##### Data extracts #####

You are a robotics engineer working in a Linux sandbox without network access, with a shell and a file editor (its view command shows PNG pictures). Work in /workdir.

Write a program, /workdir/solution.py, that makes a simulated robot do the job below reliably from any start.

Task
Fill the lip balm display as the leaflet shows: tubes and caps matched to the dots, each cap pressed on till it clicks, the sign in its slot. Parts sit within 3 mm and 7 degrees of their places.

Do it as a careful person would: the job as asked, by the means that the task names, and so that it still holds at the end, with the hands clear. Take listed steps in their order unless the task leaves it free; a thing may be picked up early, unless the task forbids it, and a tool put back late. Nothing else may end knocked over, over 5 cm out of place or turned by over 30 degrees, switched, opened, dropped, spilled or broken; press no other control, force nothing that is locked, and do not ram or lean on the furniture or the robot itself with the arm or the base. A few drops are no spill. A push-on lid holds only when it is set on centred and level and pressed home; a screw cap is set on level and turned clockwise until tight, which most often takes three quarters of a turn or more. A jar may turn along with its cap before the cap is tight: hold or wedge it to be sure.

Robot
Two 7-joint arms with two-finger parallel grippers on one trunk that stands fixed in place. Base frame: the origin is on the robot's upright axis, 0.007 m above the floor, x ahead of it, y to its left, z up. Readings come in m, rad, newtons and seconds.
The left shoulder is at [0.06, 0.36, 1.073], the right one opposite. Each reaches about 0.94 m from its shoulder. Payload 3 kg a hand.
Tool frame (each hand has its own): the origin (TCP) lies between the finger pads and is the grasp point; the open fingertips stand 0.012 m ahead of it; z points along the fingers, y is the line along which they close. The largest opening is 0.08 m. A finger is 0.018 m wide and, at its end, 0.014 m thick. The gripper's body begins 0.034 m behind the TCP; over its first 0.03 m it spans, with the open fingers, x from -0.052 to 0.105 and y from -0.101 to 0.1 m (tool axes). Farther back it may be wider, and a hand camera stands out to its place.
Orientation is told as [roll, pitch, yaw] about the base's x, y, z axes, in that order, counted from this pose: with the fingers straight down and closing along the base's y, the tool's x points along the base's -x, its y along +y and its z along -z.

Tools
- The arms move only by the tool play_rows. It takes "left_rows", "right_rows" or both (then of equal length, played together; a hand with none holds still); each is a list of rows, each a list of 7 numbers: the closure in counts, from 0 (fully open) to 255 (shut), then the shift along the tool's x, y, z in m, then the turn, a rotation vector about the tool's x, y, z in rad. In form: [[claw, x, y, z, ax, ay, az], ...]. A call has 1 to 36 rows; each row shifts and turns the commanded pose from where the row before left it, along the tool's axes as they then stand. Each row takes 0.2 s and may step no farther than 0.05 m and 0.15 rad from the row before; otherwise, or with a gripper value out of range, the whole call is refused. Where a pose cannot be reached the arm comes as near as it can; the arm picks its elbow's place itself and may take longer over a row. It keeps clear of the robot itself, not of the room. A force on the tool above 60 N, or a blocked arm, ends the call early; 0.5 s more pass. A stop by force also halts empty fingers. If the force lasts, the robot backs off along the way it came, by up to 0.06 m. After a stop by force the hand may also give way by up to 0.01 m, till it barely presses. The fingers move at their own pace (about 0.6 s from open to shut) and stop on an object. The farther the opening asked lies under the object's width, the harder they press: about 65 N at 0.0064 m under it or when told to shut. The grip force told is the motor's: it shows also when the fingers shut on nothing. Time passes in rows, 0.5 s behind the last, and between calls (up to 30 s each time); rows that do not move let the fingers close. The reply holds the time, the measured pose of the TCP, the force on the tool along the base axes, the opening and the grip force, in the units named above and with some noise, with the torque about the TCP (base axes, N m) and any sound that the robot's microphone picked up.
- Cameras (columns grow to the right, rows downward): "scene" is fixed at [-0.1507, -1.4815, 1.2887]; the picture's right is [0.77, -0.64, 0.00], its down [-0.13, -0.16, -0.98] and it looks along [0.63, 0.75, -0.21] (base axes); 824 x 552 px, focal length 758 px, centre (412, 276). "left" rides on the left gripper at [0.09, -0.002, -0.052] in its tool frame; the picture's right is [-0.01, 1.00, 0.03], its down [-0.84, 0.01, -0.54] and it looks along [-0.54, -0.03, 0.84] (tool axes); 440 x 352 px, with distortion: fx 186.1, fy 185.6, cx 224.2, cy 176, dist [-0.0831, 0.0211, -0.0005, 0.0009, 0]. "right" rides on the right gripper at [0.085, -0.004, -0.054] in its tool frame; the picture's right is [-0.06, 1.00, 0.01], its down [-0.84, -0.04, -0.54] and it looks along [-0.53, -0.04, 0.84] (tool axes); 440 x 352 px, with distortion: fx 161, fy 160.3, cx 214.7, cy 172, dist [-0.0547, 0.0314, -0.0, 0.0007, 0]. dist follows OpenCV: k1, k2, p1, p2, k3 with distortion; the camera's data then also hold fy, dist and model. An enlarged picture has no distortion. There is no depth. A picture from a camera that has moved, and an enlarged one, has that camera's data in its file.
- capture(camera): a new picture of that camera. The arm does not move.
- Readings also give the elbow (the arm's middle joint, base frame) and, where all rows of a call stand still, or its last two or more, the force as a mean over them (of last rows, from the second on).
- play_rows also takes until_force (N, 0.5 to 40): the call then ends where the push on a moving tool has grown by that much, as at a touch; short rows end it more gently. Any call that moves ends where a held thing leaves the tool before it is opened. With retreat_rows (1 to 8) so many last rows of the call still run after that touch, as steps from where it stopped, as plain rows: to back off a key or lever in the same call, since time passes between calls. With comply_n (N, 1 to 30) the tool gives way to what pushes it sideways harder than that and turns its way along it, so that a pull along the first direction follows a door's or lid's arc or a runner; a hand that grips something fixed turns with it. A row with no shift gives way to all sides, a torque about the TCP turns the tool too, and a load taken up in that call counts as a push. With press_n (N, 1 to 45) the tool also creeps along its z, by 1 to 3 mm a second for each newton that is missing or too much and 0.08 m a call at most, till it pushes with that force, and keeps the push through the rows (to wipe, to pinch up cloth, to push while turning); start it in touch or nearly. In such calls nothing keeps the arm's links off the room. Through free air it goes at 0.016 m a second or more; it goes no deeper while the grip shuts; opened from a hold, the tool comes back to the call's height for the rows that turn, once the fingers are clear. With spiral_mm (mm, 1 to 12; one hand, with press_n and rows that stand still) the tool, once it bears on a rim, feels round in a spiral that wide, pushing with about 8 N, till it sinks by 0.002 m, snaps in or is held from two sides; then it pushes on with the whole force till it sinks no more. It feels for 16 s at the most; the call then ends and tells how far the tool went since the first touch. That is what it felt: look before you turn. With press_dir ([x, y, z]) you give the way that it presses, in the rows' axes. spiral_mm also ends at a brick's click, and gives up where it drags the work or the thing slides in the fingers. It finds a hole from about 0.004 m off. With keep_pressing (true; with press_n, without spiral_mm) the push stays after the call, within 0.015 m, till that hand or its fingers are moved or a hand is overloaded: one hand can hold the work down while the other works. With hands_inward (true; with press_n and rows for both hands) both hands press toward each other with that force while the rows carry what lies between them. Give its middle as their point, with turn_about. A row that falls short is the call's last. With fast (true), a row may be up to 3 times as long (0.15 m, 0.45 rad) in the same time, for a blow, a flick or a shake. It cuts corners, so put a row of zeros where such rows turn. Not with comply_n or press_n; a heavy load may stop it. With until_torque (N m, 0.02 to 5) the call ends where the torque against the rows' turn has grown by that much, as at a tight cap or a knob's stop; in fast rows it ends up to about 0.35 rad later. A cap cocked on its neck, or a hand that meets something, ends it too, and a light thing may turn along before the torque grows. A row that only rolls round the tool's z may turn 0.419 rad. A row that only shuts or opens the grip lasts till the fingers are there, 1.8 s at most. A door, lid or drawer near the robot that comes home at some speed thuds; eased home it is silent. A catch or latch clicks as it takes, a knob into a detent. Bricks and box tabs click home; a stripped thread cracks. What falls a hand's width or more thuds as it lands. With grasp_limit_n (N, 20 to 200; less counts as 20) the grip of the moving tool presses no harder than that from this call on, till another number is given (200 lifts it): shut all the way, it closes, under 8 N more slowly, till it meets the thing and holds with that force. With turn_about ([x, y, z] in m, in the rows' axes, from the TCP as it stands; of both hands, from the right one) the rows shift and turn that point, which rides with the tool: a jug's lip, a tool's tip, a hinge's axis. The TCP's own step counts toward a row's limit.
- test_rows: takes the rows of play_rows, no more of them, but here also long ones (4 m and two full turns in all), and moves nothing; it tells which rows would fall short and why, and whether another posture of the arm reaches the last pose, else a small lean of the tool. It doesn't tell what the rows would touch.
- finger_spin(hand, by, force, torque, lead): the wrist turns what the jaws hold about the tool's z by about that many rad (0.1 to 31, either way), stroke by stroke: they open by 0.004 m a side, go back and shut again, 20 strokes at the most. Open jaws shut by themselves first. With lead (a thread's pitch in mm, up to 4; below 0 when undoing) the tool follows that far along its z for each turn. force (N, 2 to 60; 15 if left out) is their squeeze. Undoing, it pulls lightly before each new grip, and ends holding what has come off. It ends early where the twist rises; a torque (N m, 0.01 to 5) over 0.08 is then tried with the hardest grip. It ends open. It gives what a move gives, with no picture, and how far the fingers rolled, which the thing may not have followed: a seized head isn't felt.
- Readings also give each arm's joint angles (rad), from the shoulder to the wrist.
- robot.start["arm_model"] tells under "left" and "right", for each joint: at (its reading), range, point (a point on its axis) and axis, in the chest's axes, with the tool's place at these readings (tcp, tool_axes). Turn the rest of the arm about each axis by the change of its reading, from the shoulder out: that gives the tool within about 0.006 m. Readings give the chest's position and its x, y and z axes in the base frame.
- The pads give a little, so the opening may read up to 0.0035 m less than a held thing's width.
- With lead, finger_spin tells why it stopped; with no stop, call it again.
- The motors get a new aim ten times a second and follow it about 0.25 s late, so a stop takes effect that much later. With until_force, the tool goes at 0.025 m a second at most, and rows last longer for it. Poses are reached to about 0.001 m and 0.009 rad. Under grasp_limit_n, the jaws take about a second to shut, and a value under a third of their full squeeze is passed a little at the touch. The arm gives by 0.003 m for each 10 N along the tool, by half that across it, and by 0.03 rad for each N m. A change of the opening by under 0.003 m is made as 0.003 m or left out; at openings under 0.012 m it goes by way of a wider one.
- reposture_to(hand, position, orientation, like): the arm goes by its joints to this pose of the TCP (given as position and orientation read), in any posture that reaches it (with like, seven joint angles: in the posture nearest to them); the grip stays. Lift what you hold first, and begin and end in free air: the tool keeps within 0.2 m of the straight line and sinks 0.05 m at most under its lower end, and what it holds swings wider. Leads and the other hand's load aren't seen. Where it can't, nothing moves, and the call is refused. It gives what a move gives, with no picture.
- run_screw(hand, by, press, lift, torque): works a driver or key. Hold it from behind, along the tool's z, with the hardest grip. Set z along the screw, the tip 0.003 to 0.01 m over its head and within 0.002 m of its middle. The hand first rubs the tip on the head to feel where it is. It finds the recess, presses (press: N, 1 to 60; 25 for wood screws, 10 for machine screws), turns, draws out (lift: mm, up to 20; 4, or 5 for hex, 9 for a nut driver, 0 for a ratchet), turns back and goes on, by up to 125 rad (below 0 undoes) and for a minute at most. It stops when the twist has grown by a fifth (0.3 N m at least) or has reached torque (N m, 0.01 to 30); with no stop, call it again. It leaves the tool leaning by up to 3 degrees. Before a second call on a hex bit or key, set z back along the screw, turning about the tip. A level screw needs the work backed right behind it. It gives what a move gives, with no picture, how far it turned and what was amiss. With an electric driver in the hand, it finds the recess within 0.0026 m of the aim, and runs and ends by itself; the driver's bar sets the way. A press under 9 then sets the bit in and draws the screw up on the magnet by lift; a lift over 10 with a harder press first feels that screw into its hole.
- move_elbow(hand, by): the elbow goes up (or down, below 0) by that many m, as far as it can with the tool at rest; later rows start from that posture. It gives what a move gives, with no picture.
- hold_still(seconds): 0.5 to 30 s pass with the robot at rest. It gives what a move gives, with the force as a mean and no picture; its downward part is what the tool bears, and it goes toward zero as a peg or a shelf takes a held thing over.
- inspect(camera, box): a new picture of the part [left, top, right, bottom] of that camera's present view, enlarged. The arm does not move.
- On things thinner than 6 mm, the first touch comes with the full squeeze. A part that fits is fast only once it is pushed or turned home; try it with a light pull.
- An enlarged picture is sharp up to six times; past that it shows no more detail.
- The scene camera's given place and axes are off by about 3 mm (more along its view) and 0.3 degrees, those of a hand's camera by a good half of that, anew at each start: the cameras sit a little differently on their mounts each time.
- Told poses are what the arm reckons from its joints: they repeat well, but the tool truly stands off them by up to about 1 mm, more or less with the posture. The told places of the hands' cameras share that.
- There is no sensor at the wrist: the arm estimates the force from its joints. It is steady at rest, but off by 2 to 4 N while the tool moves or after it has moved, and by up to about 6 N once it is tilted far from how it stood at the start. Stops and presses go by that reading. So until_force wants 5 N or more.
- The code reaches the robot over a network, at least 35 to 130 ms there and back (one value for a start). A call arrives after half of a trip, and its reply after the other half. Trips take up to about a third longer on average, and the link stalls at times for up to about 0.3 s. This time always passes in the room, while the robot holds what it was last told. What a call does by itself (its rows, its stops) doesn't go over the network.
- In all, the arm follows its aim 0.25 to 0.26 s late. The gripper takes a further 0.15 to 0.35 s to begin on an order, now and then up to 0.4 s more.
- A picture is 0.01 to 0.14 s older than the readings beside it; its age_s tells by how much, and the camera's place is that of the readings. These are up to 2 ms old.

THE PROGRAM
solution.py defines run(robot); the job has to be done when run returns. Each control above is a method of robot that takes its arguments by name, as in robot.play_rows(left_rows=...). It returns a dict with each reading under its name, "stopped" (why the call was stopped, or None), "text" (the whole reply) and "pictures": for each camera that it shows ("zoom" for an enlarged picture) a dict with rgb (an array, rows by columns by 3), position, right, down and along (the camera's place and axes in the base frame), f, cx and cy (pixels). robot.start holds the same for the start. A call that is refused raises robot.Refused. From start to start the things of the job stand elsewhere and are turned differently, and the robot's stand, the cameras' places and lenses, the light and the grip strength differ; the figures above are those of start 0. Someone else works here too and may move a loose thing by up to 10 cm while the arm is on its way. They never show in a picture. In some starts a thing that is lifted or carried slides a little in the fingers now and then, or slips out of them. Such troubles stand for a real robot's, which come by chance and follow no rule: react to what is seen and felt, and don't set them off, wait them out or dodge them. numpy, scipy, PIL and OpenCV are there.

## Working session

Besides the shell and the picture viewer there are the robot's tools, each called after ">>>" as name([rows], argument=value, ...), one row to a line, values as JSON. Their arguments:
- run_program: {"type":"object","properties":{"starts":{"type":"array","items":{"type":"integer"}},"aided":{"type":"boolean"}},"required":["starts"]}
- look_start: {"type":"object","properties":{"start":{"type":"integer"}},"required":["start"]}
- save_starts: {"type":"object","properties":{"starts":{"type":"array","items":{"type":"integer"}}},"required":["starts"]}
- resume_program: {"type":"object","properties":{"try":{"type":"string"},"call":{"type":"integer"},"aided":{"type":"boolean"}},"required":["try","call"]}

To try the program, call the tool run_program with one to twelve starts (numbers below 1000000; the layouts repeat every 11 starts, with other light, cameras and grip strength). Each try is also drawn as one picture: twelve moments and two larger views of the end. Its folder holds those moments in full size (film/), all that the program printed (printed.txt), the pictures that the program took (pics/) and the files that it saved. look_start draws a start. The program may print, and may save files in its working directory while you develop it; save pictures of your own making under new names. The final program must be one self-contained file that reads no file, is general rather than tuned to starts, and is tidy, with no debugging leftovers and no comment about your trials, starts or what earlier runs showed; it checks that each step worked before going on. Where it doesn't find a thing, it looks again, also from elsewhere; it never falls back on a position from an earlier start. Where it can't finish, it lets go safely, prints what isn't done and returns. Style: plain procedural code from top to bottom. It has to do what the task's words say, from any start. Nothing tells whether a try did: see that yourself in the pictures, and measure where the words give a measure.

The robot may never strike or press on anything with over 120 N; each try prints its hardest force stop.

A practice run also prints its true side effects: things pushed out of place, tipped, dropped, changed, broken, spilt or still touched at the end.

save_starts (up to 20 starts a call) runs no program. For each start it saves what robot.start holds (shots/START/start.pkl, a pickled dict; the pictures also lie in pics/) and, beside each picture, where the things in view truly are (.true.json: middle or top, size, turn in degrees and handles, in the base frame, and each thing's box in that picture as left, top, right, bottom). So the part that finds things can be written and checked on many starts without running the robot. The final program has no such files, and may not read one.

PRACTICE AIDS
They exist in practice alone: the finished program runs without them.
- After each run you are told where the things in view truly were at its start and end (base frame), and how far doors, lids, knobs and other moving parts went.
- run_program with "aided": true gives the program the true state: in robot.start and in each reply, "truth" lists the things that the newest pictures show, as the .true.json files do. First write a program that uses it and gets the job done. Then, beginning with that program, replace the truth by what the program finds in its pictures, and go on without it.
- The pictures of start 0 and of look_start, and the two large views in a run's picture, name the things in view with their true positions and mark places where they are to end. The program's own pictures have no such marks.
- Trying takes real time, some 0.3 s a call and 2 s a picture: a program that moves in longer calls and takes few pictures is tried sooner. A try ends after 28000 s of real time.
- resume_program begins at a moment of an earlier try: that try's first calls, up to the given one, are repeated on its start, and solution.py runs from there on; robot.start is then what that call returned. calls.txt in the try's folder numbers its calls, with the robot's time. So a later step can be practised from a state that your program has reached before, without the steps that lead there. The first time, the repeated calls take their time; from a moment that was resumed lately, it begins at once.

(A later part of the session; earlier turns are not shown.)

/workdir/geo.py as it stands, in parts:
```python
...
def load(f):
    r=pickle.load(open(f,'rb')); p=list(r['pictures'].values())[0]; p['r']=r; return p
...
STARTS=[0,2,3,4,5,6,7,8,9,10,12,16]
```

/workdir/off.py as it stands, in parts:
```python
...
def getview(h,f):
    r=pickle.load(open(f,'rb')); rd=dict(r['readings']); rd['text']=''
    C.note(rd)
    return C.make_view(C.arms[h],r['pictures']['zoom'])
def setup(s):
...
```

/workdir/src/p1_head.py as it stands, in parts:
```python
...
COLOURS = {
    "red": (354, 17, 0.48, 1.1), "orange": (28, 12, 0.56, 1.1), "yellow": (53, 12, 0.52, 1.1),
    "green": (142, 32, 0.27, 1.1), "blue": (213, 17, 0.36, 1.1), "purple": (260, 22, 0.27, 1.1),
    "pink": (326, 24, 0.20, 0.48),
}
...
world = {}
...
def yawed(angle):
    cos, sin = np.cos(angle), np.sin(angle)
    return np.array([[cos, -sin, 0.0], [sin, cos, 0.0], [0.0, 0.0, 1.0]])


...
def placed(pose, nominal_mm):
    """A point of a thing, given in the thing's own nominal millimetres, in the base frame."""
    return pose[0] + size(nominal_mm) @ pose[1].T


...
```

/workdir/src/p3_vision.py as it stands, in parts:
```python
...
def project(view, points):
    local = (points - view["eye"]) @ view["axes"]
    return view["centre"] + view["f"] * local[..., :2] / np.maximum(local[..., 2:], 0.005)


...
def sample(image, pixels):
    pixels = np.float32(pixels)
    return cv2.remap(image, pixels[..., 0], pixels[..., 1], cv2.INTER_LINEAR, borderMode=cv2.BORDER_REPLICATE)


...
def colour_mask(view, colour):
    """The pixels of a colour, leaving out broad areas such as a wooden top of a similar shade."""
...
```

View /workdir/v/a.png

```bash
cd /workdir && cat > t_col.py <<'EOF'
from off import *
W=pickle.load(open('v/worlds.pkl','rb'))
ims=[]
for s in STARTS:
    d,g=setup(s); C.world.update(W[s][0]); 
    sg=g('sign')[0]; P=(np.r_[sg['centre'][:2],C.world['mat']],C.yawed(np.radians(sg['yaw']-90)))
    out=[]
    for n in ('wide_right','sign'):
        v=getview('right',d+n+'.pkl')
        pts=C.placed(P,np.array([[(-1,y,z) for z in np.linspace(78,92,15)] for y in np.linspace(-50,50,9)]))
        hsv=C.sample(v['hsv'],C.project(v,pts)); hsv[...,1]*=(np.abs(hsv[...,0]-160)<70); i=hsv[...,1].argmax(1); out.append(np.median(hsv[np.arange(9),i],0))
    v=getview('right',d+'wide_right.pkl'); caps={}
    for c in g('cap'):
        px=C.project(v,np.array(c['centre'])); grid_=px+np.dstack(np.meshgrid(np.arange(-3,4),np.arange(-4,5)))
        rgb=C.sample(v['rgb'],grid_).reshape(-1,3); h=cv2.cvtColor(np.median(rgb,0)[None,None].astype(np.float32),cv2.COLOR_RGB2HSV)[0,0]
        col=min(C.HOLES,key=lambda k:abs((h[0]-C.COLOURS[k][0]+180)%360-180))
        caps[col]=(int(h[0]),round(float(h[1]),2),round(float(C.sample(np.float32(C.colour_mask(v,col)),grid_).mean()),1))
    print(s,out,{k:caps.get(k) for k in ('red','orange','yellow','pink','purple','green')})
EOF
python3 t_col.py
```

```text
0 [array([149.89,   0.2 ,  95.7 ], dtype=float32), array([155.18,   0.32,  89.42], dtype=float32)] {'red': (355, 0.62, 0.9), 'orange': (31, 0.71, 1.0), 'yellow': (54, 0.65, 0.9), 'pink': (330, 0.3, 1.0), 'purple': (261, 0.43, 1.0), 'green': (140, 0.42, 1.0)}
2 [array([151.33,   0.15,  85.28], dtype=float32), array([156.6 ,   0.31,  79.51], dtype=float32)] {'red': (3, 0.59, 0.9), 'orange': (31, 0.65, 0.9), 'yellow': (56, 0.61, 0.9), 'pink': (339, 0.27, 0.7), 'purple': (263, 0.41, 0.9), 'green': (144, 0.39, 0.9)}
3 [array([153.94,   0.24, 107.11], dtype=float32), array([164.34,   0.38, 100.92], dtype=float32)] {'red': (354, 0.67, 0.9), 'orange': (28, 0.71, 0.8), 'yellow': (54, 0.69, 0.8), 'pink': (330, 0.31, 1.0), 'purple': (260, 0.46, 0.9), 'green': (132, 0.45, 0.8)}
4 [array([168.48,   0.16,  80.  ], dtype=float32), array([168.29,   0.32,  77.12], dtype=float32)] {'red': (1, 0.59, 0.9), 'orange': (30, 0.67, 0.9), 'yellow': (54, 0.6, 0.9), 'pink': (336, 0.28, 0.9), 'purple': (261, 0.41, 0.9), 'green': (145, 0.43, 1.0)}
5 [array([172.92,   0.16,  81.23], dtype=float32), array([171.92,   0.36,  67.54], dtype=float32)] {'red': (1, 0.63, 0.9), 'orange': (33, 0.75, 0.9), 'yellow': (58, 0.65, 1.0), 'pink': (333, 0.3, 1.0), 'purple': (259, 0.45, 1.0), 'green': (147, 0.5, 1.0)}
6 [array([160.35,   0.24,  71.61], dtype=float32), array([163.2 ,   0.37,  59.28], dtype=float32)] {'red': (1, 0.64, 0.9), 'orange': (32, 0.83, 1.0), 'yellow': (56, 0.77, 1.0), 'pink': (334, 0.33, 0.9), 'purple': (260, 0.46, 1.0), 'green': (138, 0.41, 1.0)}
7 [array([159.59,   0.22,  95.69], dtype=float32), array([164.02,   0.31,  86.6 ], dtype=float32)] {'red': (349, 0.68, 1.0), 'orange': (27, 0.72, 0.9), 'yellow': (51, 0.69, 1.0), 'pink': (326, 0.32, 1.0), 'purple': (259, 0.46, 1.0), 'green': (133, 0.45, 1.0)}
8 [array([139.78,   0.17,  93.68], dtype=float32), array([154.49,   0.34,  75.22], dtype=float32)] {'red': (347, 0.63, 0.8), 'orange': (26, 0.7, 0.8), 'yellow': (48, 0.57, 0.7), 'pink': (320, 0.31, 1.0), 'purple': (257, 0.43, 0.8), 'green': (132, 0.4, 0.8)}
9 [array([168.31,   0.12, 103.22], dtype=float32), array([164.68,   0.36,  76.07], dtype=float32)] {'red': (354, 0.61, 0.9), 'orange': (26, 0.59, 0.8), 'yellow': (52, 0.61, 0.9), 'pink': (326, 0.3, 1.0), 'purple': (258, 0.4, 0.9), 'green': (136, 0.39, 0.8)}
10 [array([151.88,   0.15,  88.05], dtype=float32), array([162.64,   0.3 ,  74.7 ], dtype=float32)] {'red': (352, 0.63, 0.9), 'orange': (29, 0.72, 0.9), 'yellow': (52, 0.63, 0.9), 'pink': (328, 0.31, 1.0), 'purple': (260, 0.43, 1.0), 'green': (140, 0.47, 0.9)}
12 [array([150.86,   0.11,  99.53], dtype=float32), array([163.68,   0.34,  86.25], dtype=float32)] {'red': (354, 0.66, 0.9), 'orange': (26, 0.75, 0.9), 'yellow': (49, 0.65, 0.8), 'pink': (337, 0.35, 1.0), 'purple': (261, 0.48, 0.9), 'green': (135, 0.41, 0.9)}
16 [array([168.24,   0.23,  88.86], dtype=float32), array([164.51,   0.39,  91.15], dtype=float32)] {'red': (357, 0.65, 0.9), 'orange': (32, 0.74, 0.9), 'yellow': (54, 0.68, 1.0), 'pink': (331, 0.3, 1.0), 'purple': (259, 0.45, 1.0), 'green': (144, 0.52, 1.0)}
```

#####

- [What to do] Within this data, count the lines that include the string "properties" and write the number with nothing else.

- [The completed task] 4